A recurring theme in research and industry literature is the connection between wicked problems and design. Design problems are typically wicked because they are often ill defined (no prescribed way forward), involve Stakeholders with different perspectives, and have no “right” or “optimal” solution. Thus wicked problems cannot be solved by the application of standard (or known) methods; they demand creative solutions….
Wicked problems cannot be tackled by the traditional approach in which problems are defined, analysed and solved in sequential steps. The main reason for this is that there is no clear problem definition of wicked problems. In a paper published in 2000, Roberts identifies the following strategies to cope with wicked problems: Authoritative, Competitive and Collaborative.
Rittel hints at a collaborative approach; one which attempts, “…to make those people who are being affected into participants of the planning process. They are not merely asked but actively involved in the planning process…”
Kelly Levin and colleagues introduced the distinction between “wicked problems” and “super wicked problems” in their discussion of global climate change, defining super wicked problems as having the following additional characteristics:
- Time is running out.
- No central authority.
- Those seeking to solve the problem are also causing it.
- Policies discount the future irrationally.

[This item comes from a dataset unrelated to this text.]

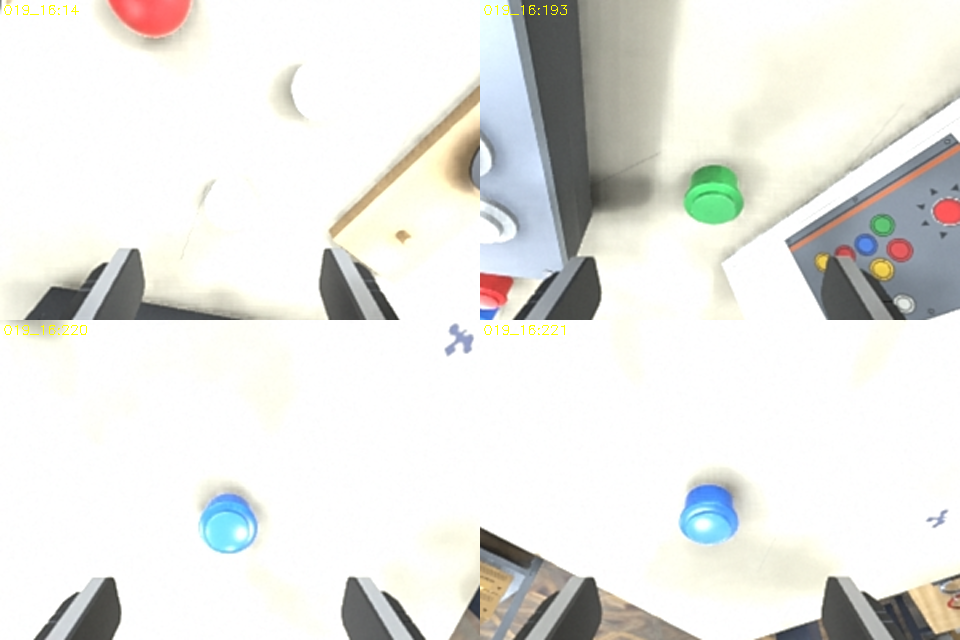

While the items that define a wicked problem relate to the problem itself, the items that define a super wicked problem relate to the agent trying to solve it. Global warming as a super wicked problem, and the need to intervene to tend to our longer term interests, has also been taken up by others, including Lazarus. – Excerpted from Wikipedia
The Golden Horn Watershed
Since the 1980ies the Golden Horn has been the focus of a long-term remediation effort that by all accounts has been tremendously successful in achieving what is set out to do. The successive removal of industrial facilities, halting of industrial and toxic waste, and construction of public parks and buildings dedicated to cultural activities has significantly improved the estuary and its urban edge.
And yet, when we evaluate the improvements within the framework of the emerging ecological discourse, it becomes quickly apparent that the solutions and tools applied to the problem are part of the standard repertory of the 20th century (smooth and hard land-water edges, shallow-grass dominated parks, object buildings) and as such fail to take on the challenges and opportunities of the super wicked problem that is the Golden Horn Watershed.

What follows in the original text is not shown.